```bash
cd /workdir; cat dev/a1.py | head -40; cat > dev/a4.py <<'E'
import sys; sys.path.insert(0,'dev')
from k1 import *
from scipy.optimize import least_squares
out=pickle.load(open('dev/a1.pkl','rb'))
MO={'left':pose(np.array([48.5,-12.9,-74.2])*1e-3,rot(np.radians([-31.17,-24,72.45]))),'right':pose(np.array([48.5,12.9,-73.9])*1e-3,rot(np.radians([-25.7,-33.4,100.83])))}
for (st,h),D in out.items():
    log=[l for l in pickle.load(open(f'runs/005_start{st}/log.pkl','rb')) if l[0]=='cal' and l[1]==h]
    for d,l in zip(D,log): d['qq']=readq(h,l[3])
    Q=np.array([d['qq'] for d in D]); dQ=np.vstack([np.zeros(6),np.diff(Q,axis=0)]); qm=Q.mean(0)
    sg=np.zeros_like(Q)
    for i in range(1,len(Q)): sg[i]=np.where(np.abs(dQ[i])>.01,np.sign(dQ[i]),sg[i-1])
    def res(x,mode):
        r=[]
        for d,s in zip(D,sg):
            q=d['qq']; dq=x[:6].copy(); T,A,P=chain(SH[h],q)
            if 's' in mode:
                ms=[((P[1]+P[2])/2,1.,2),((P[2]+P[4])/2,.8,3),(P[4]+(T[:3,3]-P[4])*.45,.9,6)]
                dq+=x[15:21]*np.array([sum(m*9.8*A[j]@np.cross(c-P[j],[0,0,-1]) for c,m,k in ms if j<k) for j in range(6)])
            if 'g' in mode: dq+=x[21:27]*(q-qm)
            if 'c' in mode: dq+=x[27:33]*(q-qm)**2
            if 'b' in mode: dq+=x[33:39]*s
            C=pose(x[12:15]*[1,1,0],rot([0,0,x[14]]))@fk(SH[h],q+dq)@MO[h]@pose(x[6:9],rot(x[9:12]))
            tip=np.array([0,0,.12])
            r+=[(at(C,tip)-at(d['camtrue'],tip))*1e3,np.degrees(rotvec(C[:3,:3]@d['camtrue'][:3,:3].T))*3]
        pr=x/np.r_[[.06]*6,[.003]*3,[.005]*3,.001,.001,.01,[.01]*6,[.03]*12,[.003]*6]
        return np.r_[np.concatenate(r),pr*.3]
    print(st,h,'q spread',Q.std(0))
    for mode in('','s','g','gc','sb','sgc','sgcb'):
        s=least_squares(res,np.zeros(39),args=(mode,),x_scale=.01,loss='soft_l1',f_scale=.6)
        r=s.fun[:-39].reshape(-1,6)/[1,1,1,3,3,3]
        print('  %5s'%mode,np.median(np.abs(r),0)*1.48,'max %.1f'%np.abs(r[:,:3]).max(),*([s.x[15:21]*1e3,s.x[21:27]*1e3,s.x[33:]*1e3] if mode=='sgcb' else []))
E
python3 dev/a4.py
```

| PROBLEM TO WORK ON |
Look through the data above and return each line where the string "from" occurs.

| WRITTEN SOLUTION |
from k1 import *
from scipy.optimize import least_squares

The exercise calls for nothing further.